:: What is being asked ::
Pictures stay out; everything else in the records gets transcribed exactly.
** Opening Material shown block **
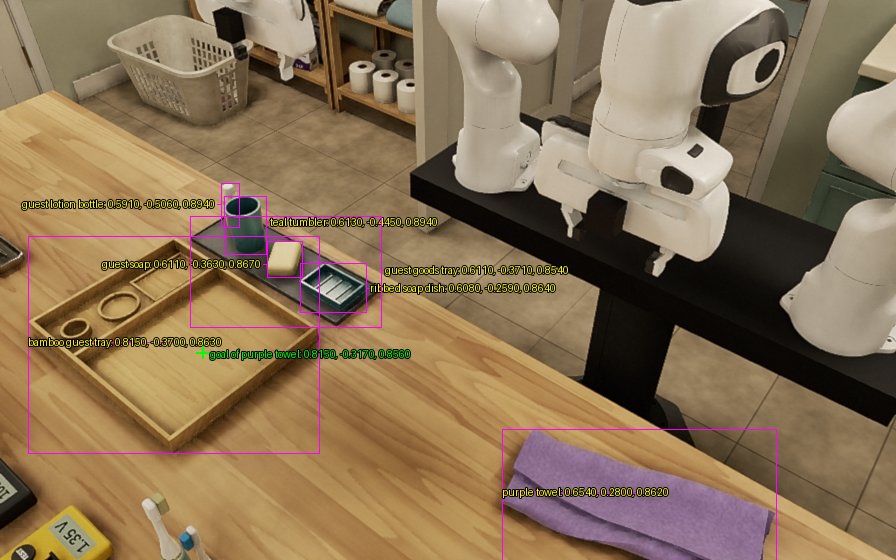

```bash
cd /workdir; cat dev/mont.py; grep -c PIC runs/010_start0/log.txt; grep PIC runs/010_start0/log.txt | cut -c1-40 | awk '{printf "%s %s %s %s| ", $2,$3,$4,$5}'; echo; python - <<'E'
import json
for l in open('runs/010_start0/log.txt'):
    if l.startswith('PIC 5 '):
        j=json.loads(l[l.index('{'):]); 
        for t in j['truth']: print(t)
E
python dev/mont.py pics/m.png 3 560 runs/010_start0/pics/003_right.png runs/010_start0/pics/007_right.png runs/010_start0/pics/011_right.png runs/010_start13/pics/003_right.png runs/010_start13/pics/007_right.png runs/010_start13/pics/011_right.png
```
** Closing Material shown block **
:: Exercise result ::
```bash
cd /workdir; cat dev/mont.py; grep -c PIC runs/010_start0/log.txt; grep PIC runs/010_start0/log.txt | cut -c1-40 | awk '{printf "%s %s %s %s| ", $2,$3,$4,$5}'; echo; python - <<'E'
import json
for l in open('runs/010_start0/log.txt'):
    if l.startswith('PIC 5 '):
        j=json.loads(l[l.index('{'):]); 
        for t in j['truth']: print(t)
E
python dev/mont.py pics/m.png 3 560 runs/010_start0/pics/003_right.png runs/010_start0/pics/007_right.png runs/010_start0/pics/011_right.png runs/010_start13/pics/003_right.png runs/010_start13/pics/007_right.png runs/010_start13/pics/011_right.png
```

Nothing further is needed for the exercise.